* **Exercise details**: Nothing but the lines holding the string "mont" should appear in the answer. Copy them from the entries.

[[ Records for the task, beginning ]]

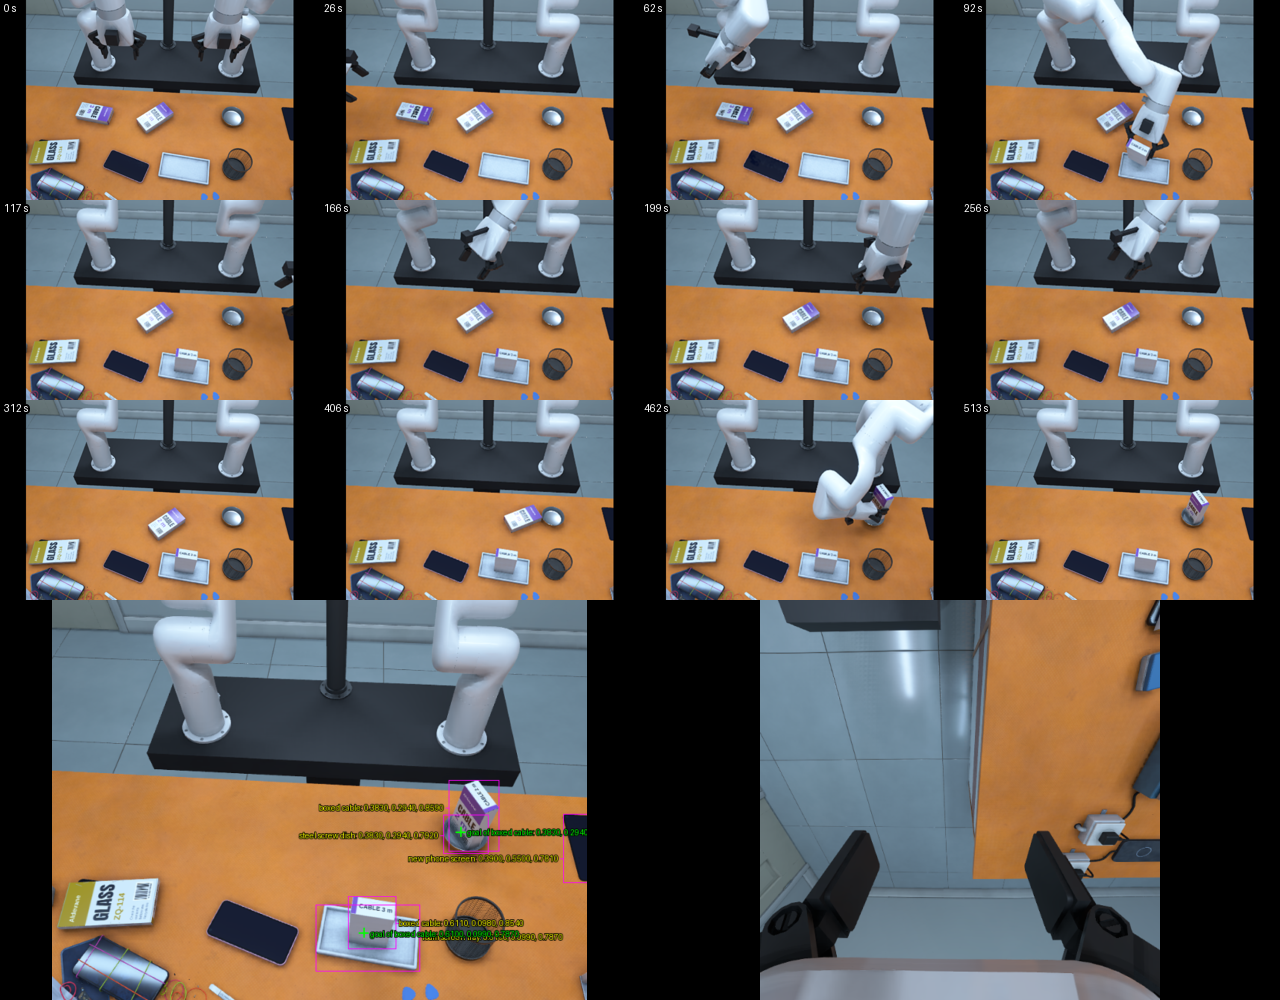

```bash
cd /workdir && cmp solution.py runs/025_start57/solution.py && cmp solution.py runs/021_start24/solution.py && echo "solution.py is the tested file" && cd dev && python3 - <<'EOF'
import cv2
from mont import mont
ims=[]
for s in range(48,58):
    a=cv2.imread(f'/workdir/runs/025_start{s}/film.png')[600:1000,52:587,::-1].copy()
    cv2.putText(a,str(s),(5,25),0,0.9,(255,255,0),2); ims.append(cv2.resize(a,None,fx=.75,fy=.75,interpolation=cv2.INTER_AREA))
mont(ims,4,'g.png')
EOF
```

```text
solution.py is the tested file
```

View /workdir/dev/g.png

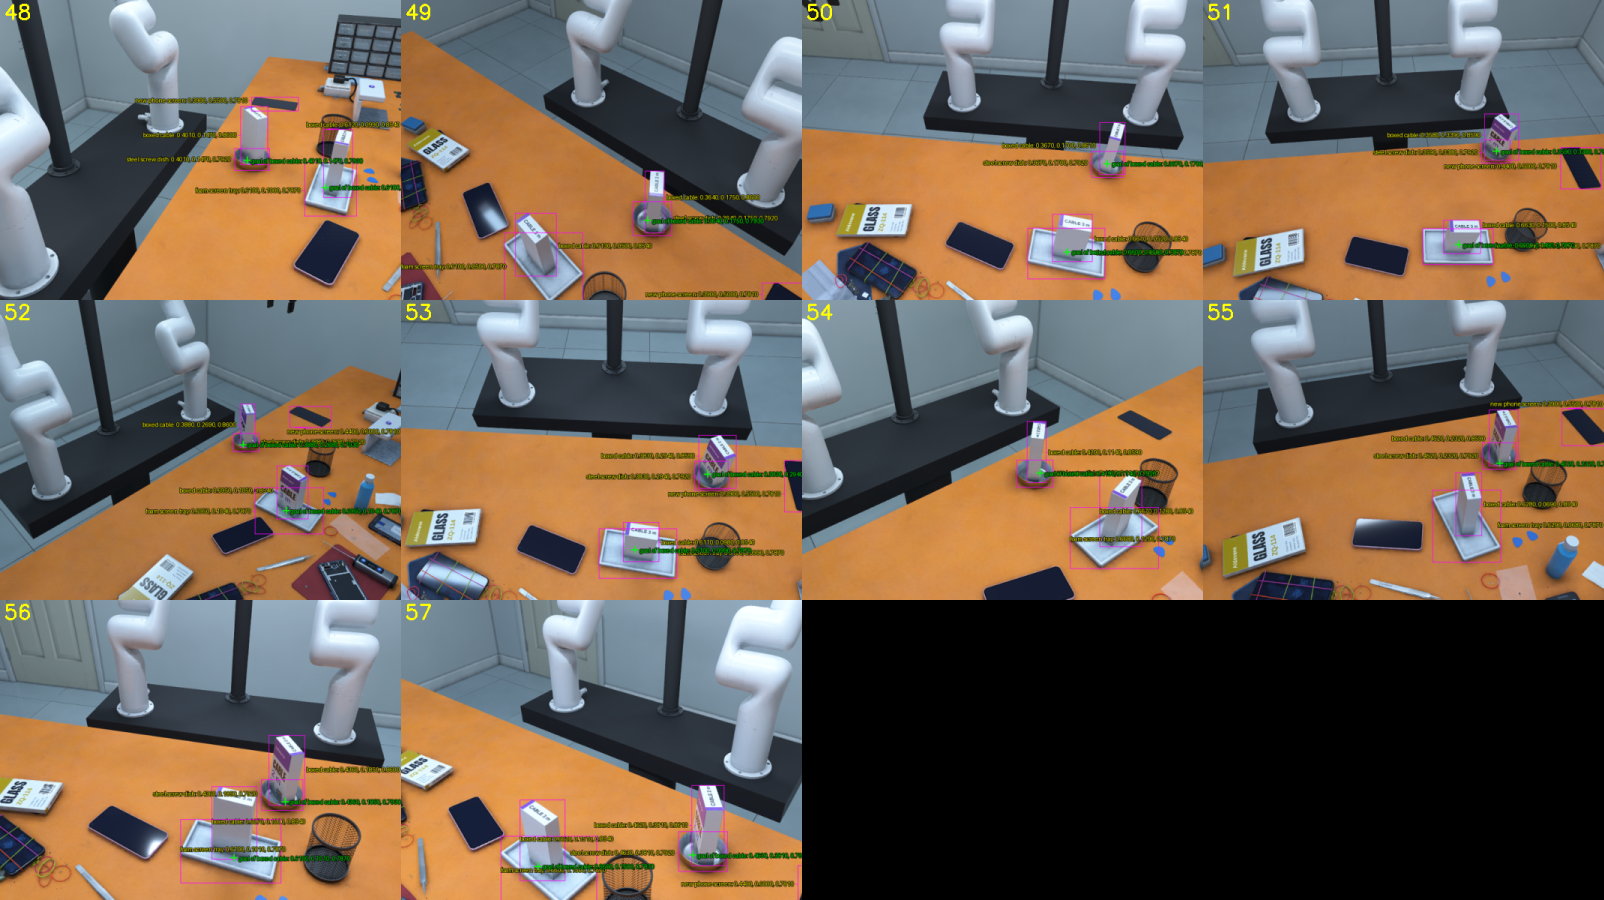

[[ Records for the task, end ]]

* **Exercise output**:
from mont import mont
mont(ims,4,'g.png')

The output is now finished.